A new analysis by researchers at Brown University reveals that the current Star rating system for Medicare Advantage (MA) plans doesn’t always mean gold-level care for racial/ethnic minorities and socioeconomically disadvantaged enrollees in the plans.

A 5-Star rating is something all MA plans want to achieve. It’s a badge of honor, indicating the health plan offers top-level care to members. Plans with 4 or 5 Stars also receive financial incentives. But a new study published in JAMA Health Forum finds that 5 Stars doesn’t mean plans provide high-quality care for all.

Researchers from Brown University, led by David J. Meyers, Ph.D., conducted a cross-sectional study that looked at the experiences of 1,578,564 MA enrollees from 454 contracts in 2015 and 2016, taking into consideration racial/ethnic and socioeconomic factors. The research team wanted to determine whether there is an association between an MA contract’s overall Star rating and what the rating would have been if calculated for the contract’s members who are racial/ethnic minorities or who have a lower socioeconomic status. They also addressed whether contracts with higher Star ratings have lower disparities in care.

In an interview with Brown University, Meyers, a Brown assistant professor of health services, policy, and practice, explained that the team compiled data from five different sources to recreate 75 percent of the measures that go into the Star rating calculation. From that individual data, the team reconstructed CMS Star ratings broken down by race, ethnicity, and socioeconomic status.
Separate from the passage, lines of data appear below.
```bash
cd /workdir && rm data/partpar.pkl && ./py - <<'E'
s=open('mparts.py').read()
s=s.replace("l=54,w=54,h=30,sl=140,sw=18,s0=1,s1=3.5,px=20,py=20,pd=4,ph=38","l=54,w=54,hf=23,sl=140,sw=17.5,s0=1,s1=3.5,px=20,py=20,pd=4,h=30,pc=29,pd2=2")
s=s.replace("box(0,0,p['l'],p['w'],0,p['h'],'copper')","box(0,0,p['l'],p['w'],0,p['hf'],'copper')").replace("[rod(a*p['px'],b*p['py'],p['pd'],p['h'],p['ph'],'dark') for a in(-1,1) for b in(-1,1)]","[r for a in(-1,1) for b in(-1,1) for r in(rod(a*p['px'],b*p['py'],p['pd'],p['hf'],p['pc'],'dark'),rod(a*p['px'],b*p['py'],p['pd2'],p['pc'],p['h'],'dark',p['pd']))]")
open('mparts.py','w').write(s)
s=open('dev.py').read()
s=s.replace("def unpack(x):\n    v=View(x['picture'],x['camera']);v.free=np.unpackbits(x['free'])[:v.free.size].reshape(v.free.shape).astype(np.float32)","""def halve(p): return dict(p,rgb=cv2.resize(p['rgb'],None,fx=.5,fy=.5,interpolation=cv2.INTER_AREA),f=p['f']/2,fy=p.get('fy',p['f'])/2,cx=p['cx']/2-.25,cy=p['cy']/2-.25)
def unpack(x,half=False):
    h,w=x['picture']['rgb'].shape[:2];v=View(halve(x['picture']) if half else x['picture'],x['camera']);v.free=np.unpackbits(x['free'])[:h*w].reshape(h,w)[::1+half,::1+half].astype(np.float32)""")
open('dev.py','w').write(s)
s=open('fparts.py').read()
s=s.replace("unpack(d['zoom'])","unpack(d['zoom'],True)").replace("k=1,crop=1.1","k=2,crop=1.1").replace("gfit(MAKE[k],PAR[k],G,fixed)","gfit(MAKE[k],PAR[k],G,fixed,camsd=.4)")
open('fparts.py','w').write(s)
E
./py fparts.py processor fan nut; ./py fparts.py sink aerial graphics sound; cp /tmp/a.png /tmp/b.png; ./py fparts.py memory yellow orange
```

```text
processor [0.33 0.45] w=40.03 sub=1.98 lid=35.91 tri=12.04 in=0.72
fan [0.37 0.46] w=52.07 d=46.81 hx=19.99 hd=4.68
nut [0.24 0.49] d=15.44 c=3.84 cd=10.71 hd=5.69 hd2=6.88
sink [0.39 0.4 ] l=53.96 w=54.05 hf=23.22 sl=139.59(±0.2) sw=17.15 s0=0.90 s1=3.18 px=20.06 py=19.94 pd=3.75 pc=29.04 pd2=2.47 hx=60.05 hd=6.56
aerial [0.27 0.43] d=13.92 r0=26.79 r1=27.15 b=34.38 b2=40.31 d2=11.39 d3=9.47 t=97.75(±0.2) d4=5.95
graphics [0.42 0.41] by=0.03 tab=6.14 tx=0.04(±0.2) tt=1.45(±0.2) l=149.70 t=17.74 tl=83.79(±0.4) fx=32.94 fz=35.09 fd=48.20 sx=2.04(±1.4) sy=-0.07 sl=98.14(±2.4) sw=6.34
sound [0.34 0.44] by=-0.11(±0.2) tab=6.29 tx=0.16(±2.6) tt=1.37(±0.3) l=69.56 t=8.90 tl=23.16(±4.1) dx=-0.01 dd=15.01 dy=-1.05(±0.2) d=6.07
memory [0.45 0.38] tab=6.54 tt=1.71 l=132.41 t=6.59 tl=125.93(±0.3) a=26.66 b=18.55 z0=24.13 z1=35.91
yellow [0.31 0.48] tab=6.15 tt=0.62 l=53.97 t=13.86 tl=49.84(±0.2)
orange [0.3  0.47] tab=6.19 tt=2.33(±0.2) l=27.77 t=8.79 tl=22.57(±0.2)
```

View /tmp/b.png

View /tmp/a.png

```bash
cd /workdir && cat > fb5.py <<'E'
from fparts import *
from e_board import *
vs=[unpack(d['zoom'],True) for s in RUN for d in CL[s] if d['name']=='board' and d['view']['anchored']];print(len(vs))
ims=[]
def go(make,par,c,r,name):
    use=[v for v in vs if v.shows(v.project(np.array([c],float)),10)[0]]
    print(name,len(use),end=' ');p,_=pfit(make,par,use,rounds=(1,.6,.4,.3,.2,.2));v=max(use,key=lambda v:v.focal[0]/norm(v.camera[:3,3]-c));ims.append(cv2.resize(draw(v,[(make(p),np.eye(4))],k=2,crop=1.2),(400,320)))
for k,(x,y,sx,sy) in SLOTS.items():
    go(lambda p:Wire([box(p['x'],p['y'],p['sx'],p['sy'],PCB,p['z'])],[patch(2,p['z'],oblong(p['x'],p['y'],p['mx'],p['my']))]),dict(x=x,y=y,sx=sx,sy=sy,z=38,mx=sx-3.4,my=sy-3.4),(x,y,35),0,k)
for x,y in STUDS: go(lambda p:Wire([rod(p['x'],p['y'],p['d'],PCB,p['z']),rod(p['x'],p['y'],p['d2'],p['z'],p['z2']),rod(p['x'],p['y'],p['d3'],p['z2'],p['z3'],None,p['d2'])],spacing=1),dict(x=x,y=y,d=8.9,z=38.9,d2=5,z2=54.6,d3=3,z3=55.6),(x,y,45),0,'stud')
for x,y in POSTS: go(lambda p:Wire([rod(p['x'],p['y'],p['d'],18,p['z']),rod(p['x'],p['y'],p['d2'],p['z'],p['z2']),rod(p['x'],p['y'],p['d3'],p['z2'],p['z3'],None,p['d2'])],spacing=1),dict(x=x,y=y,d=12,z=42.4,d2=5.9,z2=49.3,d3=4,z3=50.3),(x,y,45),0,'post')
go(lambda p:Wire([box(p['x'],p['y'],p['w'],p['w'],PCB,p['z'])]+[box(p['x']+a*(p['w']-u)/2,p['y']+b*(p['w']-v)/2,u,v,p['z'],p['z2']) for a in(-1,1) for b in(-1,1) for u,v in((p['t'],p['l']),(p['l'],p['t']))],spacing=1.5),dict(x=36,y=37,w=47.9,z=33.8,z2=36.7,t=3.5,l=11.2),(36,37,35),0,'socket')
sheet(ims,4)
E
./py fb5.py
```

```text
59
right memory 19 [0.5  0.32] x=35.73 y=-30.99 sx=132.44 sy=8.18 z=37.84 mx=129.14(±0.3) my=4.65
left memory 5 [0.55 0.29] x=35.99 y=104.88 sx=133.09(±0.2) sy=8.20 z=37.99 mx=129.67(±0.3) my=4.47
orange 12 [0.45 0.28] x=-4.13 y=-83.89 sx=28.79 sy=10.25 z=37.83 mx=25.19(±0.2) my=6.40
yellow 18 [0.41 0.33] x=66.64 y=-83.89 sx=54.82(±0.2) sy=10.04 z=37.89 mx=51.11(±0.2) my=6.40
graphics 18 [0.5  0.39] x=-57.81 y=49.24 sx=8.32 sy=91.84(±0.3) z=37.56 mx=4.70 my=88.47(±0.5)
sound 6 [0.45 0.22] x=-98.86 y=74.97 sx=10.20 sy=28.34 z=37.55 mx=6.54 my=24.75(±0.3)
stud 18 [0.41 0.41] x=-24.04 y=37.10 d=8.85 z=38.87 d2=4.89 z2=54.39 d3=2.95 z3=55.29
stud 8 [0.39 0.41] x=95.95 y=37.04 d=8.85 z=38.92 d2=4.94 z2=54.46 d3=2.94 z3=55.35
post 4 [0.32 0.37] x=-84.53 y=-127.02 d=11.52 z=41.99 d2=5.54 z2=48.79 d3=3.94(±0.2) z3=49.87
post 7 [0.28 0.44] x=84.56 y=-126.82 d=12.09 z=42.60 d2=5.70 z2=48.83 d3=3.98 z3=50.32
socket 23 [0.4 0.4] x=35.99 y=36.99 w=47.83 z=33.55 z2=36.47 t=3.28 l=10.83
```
They found that the simulated Star ratings for those with a lower socioeconomic status and Black and Hispanic enrollees were substantially lower than ratings for those who had a higher socioeconomic status and white enrollees in the same contract. There was little correlation between ratings for each group, and higher-performing plans as measured by the Star rating had larger racial/ethnic and socioeconomic disparities in care.

The team determined that although the MA Star ratings are designed to reflect the overall performance of a plan, the system is only modestly associated with quality for racial/ethnic minorities and enrollees of low socioeconomic status in the same plan.

“It's clear from this study that the way the current Star ratings are constructed, they’re not capturing the full experience of all beneficiaries,” Meyers told Brown University News, noting that because MA plans can earn higher ratings even if they don’t adequately serve minority members, it doesn’t leave them with an incentive to address health equity. This is especially a concern since MA plans typically enroll higher proportions of racial/ethnic minorities and people with lower income and education than original Medicare.

Most concerning is the fact that as the Star ratings went up, the disparities increased among beneficiaries of different racial, ethnic, and socioeconomic groups, he said.

“It was within the 5-Star plans where we saw the largest disparity in outcomes between high socioeconomic status and low socioeconomic status beneficiaries, between white and Black beneficiaries, between white and Hispanic beneficiaries,” he said.

While the study did not examine the reasons for these differences, Meyers said they may have to do with structural barriers such as reduced access to providers as well as structural racism—similar barriers to care that lead to health care inequities in general.

His main concern is that the current system for calculating the ratings doesn’t leave MA plans with adequate incentives to address disparities. “These results call for more attention by plans to ensure that they’re doing everything they can to address these disparities in outcomes,” he said.

To address the problems, the research team said that CMS could make the stratified ratings public and include a measure of equity in the ratings calculation.

“Right now, there are about 30 different measures that are factored into Star ratings,” Meyers said. “Adding a measure that judged a plan on how well they addressed disparities could create more of an incentive for plans to try to ensure that they're providing high-quality care to all of their beneficiaries, and that no group falls through the cracks.”